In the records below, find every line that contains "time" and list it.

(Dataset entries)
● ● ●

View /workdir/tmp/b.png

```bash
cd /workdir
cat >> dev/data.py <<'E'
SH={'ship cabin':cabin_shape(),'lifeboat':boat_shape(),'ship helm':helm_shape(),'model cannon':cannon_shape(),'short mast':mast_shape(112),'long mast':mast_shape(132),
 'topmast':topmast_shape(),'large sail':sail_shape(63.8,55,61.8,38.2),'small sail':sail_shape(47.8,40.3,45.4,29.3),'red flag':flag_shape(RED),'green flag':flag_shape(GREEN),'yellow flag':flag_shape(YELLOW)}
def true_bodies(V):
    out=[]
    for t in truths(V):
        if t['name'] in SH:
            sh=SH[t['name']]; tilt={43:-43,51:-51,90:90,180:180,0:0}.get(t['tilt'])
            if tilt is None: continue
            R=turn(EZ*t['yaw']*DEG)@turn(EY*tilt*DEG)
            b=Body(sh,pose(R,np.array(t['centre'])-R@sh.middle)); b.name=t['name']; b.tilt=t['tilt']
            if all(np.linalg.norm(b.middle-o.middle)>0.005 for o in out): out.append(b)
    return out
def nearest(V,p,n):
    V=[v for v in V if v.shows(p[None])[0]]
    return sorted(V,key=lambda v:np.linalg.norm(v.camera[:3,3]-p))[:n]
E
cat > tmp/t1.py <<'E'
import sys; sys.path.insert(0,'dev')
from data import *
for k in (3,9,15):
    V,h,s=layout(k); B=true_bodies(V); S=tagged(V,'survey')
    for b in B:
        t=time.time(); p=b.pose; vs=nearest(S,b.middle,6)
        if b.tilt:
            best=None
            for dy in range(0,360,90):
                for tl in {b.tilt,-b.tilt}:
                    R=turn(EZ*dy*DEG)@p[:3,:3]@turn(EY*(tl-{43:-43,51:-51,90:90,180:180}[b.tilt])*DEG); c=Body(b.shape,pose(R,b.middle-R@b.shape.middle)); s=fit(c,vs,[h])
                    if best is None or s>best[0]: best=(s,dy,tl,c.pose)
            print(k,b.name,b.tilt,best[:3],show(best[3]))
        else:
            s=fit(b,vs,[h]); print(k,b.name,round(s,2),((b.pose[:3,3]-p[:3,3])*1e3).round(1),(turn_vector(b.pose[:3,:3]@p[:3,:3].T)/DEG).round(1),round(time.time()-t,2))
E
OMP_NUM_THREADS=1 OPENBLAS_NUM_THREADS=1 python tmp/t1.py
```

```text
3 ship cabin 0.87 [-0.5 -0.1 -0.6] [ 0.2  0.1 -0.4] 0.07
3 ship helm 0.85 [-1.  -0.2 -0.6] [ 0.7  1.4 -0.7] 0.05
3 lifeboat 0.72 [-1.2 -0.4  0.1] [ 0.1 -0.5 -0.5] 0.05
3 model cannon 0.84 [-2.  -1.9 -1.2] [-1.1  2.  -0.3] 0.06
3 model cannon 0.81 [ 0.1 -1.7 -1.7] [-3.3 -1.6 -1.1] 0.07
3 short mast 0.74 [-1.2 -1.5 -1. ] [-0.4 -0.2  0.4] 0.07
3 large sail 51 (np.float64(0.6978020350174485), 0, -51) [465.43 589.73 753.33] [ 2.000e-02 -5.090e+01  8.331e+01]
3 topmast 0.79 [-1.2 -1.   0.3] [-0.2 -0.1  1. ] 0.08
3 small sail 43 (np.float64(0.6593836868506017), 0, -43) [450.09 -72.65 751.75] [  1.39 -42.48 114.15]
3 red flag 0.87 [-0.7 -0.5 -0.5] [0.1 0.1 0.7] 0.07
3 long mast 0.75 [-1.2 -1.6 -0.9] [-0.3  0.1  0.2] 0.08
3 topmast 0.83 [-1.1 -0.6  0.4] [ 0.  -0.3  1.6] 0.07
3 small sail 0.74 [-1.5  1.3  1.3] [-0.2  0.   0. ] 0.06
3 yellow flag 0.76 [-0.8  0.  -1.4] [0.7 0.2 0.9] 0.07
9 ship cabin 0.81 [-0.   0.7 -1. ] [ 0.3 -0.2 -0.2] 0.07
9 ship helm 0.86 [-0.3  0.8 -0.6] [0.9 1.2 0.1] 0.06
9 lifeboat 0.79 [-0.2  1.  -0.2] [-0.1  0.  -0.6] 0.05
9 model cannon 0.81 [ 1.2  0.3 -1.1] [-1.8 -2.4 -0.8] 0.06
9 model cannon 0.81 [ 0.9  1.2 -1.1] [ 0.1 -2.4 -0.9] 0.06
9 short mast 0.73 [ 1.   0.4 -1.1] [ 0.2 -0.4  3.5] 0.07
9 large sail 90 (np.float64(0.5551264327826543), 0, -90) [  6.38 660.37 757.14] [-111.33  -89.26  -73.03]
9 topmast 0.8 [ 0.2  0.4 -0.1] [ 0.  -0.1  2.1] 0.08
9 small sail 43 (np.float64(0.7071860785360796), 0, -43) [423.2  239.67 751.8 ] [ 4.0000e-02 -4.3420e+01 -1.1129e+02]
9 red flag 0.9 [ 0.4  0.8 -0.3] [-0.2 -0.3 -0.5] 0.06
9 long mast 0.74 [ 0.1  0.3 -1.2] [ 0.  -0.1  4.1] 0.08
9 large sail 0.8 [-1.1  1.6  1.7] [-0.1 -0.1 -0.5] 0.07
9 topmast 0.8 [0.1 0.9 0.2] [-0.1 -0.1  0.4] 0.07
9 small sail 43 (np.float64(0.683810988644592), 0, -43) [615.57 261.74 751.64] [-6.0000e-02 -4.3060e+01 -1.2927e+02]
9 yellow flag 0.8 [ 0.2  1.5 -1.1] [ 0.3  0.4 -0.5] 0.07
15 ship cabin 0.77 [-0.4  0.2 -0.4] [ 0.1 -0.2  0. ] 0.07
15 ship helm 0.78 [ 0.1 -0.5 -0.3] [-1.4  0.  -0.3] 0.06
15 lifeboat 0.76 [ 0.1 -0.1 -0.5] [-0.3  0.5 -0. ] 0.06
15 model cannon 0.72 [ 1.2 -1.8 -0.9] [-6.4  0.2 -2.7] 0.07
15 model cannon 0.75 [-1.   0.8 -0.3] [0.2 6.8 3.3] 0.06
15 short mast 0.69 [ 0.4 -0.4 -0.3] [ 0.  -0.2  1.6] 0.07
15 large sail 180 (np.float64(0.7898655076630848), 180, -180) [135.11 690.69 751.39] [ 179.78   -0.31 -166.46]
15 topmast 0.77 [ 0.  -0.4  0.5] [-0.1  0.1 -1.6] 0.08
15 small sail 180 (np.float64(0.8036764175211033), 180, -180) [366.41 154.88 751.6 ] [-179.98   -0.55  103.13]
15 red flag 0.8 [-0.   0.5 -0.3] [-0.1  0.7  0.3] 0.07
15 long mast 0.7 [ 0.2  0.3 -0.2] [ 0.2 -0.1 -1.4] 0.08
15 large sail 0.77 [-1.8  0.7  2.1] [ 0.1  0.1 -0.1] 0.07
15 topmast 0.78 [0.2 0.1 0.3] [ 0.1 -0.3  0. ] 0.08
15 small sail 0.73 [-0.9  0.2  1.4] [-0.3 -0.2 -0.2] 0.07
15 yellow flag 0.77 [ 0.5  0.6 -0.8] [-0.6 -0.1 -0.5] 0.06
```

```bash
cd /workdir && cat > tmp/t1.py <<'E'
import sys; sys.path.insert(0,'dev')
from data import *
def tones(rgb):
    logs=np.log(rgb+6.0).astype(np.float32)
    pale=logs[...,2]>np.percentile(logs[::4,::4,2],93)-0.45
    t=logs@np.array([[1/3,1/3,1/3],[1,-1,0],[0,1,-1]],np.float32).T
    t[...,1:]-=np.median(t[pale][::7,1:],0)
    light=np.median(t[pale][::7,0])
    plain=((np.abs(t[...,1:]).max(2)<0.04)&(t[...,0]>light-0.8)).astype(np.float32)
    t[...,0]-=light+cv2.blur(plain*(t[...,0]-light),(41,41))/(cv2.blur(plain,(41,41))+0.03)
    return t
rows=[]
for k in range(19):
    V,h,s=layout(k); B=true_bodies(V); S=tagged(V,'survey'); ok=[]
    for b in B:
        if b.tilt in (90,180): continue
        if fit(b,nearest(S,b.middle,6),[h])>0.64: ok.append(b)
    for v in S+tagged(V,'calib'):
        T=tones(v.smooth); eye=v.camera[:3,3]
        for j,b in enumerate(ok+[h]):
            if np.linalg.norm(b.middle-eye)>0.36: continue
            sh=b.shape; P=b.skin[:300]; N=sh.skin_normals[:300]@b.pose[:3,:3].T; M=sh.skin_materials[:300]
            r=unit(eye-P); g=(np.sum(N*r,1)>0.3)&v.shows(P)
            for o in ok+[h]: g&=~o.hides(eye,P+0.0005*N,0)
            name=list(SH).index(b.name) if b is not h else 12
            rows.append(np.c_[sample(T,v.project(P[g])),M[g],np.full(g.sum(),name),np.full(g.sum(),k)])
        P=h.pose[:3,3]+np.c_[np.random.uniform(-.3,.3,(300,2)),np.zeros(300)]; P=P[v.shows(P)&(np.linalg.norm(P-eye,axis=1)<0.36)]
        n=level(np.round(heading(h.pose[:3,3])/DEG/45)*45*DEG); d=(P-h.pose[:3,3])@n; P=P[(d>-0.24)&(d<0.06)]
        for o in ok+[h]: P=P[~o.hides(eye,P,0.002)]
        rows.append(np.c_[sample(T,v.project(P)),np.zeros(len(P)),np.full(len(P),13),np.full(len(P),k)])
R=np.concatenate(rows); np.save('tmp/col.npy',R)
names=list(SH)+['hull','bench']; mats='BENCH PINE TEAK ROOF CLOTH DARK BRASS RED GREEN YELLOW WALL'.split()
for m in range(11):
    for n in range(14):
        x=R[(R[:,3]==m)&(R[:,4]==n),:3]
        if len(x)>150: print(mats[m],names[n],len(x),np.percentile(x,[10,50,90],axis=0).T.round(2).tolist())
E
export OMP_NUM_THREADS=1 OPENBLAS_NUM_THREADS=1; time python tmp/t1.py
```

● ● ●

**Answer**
        t=time.time(); p=b.pose; vs=nearest(S,b.middle,6)
            s=fit(b,vs,[h]); print(k,b.name,round(s,2),((b.pose[:3,3]-p[:3,3])*1e3).round(1),(turn_vector(b.pose[:3,:3]@p[:3,:3].T)/DEG).round(1),round(time.time()-t,2))
export OMP_NUM_THREADS=1 OPENBLAS_NUM_THREADS=1; time python tmp/t1.py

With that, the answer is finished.